Maybe, but they don't need to be the PKs. And you only need some 128bit number at all if you want one generator not to be able to guess the others' numbers, like if clients are generating them.
Primary Key serves to uniquely identify the row. This is used to reference the tow in other tables. (So the Invoice table contains the Primary Key value for the customer.)
The Clustered key describes the physical sort order on the disk. Clustering on your most common search improves performance for that search. Searching on other criteria becomes equally slow.
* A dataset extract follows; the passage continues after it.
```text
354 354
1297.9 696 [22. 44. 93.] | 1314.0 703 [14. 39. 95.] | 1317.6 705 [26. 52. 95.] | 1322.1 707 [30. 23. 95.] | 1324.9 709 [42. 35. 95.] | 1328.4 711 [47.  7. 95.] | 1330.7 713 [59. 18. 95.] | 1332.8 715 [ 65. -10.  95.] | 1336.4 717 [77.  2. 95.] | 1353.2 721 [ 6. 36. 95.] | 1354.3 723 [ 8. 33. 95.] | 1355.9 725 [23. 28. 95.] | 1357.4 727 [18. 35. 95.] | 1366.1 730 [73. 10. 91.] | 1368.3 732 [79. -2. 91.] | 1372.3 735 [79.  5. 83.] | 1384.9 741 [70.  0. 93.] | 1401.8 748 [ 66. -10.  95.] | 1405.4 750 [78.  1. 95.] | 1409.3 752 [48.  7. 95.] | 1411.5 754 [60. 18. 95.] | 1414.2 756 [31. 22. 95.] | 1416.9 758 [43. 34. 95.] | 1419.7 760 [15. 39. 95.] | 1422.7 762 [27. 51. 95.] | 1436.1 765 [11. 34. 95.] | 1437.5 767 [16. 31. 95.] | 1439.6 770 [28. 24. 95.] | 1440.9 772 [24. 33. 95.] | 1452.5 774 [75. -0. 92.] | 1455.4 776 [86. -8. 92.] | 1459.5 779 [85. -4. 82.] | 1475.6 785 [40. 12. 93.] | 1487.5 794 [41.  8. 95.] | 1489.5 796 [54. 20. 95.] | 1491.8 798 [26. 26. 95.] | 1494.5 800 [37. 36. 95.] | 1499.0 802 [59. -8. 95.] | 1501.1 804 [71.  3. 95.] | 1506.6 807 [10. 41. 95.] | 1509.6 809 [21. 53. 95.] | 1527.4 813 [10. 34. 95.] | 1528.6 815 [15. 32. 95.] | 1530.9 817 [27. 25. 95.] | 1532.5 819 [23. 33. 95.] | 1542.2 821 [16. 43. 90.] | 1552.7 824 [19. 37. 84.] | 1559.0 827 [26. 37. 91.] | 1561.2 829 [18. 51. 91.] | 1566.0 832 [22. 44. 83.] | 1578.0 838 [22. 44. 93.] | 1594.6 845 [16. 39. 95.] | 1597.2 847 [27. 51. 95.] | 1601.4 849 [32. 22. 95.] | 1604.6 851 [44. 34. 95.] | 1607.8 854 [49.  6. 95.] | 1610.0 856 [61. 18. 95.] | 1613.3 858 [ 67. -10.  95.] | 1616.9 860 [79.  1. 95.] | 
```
So, it's really common to search through invoices by date. So a date key is ideal for a clustered index on that table. Looking up all invoices for a date range is faster than all invoices by, say, customer.
Clustering the customer or employee table by date though isn't great, I don't want to often see my employees on take-on order.
We teach Primary Keys at Uni, but in my era anyway they didn't put the same emphasis on selecting a correct clustered key. So I feel like people tend to assume the Primary Key is also the clustered key.
I'm used to Postgres, which doesn't have clustered key. If this is MySQL and you're using a clustered key, pkey is still how you'd identify rows in foreign keys etc, so I think the same advice of bigserial pkey applies.
We learned using natural pkeys in college, which in practice burned me enough that I'll never do it anymore. I just set some uniqueness constraints.